Defend yourself until protection can be furnished necessary, June 27th, 1844.

THOMAS FORD, Governor.
and Commander in Chief.

Mr. Orson Spencer:

Dear Sir: -- Please deliberate on this matter; prudence may obviate material destruction. I was at my residence when this horrible crime was committed. It will be condemned by three fourths of the citizens of the county -- be quiet or you will be attacked from Missouri.
                                        M. R. DEMING.

The Governor, as well as the citizens of Carthage, was thunder struck! and fled.

The Legion in Nauvoo was called out at 10 A. M. and addressed by Judge Phelps, Col. Buckmaster of Alton, the Governor's aid, and others, and all excitement and flurry allayed and preparations were made to receive the bodies of the noble martyrs. About 3 o'clock, they were met by a great assemblage of people, east of the Temple on Mulholland street, under the direction of the city Marshal, followed by Samuel H. Smith, the brother of the deceased, Dr. Richards and Mr. Hamilton, of Carthage. The waggons were guarded by 8 men. The procession that followed in Nauvoo, was the city Council, the Lieut. Gen's. Staff, the Major Gen. and staff, the brigadier and staff, commanders and officers of the Legion and citizens generally which numbered several thousands, amid the most solemn lamentations and wailings that ever ascended into the ears of the Lord of Hosts to be avenged of our enemies!

When the procession arrived, the bodies were both taken into the "Nauvoo Mansion;" the scene at the mansion cannot be described; the audience addressed by Dr. Richards, Judge Woods and Reed, Esqs.. of Iowa and Col. Markham. It was a vast assemblage of some 8 or 10, 000 persons and with one united voice resolved to trust to the law for a remedy of such a high handed assassination, and when that failed, to call upon God to avenge us of our wrongs! Oh widows and orphans! Oh Americans weep, for the glory of freedom has departed!

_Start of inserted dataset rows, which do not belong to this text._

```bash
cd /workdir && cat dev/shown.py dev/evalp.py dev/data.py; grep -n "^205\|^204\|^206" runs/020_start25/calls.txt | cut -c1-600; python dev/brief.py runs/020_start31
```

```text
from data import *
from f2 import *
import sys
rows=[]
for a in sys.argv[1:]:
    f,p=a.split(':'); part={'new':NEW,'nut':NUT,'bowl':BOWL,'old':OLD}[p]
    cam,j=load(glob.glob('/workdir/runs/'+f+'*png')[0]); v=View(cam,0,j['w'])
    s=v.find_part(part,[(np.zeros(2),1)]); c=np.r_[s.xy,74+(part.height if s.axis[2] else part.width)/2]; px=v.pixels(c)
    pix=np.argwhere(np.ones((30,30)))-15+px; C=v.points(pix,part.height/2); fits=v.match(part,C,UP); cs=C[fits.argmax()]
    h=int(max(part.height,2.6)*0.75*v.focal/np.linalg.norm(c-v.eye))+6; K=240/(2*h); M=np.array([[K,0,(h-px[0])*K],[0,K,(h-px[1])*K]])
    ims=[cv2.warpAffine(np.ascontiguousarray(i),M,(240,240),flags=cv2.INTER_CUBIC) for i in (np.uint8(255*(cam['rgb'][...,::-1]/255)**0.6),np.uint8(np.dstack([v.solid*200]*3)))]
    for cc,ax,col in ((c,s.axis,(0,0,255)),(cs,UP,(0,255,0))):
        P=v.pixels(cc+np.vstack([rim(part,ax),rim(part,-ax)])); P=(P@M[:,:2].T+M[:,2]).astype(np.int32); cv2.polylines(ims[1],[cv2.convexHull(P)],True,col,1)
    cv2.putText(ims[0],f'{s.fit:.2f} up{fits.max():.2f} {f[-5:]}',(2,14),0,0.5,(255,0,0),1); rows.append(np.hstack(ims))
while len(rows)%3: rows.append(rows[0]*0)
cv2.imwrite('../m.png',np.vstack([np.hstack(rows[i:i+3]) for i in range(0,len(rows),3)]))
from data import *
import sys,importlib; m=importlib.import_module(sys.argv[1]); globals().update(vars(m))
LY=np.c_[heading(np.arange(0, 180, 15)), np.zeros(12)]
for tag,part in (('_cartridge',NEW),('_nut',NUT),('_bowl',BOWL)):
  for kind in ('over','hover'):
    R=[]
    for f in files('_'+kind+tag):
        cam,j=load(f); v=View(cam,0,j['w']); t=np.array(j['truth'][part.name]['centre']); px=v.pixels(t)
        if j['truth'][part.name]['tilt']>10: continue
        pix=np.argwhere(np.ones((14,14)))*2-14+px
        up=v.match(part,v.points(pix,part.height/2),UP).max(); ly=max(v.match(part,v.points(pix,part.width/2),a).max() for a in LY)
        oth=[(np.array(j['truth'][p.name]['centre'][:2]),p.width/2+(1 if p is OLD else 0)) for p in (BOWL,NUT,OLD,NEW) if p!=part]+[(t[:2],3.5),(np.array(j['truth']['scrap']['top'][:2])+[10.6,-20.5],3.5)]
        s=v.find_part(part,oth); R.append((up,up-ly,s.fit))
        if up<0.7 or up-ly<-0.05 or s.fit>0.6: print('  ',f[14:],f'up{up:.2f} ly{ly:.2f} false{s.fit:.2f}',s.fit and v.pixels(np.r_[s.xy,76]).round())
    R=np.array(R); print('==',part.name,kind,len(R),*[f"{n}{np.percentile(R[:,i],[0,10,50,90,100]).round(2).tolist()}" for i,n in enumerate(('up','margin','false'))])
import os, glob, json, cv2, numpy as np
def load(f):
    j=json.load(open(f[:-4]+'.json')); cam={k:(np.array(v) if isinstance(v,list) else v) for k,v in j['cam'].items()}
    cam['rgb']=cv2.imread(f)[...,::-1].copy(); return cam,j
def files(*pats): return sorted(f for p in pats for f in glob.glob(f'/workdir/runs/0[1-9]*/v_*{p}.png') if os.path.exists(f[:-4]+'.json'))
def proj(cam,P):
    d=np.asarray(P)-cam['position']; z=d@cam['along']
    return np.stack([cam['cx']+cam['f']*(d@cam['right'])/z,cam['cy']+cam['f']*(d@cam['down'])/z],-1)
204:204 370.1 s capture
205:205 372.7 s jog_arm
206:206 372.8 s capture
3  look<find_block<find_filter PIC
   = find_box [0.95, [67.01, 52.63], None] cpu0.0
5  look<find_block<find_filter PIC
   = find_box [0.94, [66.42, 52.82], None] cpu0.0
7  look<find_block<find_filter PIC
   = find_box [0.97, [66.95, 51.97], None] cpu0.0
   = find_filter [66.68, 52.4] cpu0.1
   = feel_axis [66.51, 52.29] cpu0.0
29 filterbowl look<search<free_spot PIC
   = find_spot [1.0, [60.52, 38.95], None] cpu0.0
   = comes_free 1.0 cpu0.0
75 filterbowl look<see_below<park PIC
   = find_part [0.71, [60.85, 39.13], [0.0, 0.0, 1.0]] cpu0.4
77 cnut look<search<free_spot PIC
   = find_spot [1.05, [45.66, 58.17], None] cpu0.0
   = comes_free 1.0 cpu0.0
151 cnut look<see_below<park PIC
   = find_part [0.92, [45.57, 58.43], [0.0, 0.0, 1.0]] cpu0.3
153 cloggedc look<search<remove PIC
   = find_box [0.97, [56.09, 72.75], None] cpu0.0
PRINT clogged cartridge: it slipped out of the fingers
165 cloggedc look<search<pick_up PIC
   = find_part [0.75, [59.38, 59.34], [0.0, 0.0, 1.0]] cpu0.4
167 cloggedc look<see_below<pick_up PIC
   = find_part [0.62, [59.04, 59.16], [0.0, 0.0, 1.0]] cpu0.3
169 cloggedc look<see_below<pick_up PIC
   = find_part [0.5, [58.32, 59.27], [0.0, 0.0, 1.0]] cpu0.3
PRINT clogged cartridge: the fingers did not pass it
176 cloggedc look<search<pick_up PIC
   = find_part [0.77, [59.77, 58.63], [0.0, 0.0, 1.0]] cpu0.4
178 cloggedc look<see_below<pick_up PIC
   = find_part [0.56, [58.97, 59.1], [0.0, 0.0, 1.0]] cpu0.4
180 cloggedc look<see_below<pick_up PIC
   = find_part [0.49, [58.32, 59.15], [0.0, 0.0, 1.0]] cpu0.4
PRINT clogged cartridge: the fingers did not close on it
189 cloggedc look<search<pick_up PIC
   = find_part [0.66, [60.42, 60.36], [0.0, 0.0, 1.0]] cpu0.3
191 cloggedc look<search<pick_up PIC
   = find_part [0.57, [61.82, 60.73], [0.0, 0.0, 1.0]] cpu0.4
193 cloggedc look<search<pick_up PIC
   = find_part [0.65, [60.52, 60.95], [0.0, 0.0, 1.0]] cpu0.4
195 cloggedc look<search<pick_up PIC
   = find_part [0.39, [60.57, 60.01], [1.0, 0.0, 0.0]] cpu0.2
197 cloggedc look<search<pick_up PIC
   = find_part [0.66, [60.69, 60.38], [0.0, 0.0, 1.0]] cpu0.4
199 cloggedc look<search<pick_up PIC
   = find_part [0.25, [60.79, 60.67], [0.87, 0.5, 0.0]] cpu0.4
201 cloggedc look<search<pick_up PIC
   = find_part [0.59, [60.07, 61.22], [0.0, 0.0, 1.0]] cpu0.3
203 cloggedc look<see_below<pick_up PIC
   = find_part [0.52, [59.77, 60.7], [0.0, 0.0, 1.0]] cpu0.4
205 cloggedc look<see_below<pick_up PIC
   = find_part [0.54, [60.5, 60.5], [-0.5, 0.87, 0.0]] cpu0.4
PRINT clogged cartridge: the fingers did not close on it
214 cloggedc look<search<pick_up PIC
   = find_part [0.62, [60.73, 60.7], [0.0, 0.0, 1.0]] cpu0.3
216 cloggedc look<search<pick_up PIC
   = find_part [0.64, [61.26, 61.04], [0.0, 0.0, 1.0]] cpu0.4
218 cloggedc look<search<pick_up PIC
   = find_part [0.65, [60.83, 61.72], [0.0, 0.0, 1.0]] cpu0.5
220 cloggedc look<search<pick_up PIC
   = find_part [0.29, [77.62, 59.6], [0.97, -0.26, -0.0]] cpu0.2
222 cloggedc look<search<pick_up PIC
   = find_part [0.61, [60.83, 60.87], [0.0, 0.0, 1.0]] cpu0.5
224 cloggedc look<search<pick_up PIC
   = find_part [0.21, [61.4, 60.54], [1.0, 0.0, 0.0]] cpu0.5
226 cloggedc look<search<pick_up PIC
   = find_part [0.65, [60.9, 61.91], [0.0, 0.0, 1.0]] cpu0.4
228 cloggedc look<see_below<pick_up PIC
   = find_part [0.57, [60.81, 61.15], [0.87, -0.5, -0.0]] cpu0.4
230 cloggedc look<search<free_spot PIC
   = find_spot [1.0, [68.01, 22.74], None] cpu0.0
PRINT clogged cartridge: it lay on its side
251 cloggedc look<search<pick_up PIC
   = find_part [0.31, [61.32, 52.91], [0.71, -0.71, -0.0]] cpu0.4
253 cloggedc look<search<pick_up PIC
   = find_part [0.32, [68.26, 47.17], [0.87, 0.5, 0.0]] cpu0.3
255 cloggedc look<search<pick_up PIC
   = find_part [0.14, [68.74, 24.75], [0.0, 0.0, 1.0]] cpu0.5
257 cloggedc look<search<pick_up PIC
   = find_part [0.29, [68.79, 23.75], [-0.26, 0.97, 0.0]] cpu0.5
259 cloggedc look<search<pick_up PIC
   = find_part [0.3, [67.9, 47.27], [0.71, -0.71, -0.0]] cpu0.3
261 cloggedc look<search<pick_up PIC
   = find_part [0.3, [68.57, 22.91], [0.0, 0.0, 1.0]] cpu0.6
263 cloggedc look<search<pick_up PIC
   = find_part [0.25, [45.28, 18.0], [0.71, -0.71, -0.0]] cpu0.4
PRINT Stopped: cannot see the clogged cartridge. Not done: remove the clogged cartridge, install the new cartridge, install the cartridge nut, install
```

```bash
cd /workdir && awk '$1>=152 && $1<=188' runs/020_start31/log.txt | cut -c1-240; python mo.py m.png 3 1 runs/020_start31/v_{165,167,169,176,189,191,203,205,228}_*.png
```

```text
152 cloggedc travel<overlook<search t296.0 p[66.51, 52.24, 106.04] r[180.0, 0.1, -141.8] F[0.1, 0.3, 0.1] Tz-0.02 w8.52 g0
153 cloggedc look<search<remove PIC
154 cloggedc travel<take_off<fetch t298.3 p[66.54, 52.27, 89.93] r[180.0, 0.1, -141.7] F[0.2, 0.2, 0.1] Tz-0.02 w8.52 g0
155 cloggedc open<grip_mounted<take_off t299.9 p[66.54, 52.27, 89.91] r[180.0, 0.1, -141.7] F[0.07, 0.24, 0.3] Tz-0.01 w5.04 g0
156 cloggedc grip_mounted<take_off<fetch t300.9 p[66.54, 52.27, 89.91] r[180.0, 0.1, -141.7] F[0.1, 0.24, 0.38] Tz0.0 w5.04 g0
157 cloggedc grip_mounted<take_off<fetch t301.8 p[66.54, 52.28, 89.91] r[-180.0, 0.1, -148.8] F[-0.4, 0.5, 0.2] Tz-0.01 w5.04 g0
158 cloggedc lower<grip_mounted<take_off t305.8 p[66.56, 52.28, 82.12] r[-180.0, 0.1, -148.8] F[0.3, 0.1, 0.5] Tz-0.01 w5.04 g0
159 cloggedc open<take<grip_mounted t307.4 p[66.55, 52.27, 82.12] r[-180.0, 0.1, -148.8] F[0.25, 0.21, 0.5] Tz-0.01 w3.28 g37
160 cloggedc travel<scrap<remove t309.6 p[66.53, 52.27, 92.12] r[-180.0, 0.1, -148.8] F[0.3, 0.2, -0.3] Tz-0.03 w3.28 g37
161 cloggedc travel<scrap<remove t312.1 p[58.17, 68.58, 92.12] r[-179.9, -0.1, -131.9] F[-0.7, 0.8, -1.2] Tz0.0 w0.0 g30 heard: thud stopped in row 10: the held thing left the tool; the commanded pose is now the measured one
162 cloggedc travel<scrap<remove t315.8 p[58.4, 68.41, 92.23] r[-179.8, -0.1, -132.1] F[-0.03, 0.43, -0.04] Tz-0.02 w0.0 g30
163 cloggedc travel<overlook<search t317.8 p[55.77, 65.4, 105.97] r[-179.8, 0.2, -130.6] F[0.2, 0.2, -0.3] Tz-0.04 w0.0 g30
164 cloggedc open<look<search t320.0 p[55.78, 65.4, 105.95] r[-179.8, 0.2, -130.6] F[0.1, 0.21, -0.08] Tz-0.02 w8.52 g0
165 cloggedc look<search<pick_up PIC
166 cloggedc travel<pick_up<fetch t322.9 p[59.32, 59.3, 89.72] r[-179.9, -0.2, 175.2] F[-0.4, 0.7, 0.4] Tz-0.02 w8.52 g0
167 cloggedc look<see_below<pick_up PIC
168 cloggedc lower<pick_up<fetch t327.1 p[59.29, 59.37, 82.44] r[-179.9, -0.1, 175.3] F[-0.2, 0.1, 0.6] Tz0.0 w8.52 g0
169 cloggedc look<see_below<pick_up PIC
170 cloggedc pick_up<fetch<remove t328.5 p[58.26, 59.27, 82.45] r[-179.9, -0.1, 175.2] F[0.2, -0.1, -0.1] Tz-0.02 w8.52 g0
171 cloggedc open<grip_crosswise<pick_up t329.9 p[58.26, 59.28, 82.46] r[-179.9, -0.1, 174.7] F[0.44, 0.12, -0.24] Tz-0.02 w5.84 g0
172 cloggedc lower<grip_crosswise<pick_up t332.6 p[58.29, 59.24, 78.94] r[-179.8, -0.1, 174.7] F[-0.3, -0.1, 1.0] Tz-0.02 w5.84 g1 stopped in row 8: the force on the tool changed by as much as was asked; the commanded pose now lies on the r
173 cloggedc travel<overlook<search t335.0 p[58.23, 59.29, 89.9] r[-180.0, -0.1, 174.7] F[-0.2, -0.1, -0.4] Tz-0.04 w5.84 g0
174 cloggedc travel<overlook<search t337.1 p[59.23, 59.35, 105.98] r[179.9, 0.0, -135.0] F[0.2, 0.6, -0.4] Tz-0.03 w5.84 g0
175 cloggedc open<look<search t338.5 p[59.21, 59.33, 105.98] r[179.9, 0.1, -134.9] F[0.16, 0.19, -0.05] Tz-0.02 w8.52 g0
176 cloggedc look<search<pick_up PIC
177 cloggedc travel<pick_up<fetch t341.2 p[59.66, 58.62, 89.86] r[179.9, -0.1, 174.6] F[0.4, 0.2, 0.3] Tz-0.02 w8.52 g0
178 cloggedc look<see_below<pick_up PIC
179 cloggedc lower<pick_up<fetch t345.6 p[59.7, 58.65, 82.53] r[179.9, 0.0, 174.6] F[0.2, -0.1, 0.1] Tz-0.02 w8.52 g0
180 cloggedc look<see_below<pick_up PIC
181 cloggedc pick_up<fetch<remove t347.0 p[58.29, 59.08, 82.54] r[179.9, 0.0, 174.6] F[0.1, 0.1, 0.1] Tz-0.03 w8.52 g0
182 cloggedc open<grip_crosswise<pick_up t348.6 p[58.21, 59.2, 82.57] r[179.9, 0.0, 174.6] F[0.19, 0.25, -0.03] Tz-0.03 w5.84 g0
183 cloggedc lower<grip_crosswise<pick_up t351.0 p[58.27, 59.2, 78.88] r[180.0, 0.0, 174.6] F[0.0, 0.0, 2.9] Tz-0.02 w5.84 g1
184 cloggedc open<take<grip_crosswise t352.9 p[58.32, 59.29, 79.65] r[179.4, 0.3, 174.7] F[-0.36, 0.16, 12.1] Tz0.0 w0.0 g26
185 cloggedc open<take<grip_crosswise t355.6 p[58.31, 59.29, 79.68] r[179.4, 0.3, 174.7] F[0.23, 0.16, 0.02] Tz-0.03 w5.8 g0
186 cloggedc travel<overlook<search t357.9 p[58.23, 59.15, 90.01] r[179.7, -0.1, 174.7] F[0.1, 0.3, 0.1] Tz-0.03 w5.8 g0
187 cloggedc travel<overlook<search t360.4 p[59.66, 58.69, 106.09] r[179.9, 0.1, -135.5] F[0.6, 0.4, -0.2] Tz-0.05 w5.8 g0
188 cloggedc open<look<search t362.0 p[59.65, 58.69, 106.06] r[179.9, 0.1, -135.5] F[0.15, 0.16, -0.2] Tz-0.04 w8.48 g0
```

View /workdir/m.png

At the request of many persons who wish that the truth may go forth to the world in relation to the late murder of Joseph and Hyrum Smith, by a band of lawless assassins, I have consented to make a statement of the facts so far as they have come to my knowledge, in an authentic shape, as one of the attorneys employed to defend the said Smiths against the charges brought against them; and other persons at Carthage in the State of Illinois.

On Monday the 24th inst., at the request of Gen. Smith I left Fort Madison in the Territory of Iowa and arrived at Carthage where I expected to meet the General, his brother Hyrum and the other persons implicated with them; they arrived at Carthage late at night and next morning voluntarily surrendered themselves to the constable, Mr. Bettersworth, who held the writ against them on a charge of riot for destroying the press, type and fixtures of the Nauvoo Expositor, the property of William and Wilson Law, and other dissenters, charged to have been destroyed on the 10th inst.

Great excitement prevailed in the county of Hancock, and had extended to many of the surrounding counties. A large number of the militia of several counties were under arms at Carthage the Head Quarters of the commanding Gen. Deming; and many other troops were under arms at Warsaw and other places in the neighborhood. The Governor was at Head Quarters in person, for the purpose [of] seeing that the laws of the land were executed and had pledged his own faith and the faith of the State of Illinois that the Smiths and the other persons concerned with them should be protected from personal violence, if they would surrender themselves to be dealt with according to law. During the two succeeding says his Excellency repeatedly expressed to the legal counselors of the Smiths his determination to protect the prisoners and to see that they have a fair and impartial examination [as] far as depended on the Executive of the State. On Tuesday morning soon after the surrender of the prisoners on the charge of riot, Gen. Joseph Smith and his brother Hyrum were both arrested on a charge of treason against the State of Illinois. The affidavits upon which the writs [were] issued were made by Hyrum Norton and Augustine Spencer.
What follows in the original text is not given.